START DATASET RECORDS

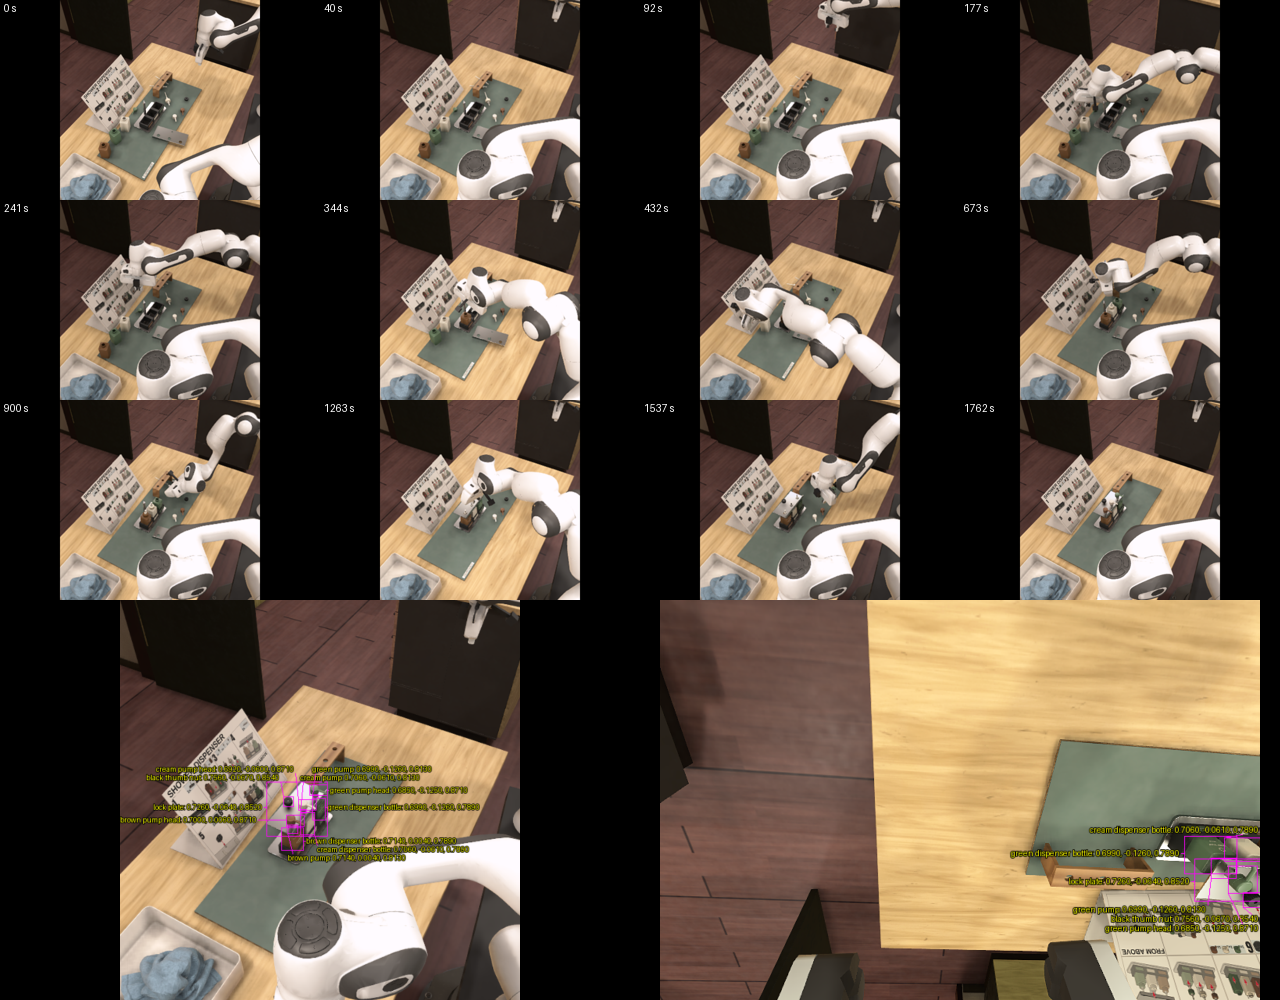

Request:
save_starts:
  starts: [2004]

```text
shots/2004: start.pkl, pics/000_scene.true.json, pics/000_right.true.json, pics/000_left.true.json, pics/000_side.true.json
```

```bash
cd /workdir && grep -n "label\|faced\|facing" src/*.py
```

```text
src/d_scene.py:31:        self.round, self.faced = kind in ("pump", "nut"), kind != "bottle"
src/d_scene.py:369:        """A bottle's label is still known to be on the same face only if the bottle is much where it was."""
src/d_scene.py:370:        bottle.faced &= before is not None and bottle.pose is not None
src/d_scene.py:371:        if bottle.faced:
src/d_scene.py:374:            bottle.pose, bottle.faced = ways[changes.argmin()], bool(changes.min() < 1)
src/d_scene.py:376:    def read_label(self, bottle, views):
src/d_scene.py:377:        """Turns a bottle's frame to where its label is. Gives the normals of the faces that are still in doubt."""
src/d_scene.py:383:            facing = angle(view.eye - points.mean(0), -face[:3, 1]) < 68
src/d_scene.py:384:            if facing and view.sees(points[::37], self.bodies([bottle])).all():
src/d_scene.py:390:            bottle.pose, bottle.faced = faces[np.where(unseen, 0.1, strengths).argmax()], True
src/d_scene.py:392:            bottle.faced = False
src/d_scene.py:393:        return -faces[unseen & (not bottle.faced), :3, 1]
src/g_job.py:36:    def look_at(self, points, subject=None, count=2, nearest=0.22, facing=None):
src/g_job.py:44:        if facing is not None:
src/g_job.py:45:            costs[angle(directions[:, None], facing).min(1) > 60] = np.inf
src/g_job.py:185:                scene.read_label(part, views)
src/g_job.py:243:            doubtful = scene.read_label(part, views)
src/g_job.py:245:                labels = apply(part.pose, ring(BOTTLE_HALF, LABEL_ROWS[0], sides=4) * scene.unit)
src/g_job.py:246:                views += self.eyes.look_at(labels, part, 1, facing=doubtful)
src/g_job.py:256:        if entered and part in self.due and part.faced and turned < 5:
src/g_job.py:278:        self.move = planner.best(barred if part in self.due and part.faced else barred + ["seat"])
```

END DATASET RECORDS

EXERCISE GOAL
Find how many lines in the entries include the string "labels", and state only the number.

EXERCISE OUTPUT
2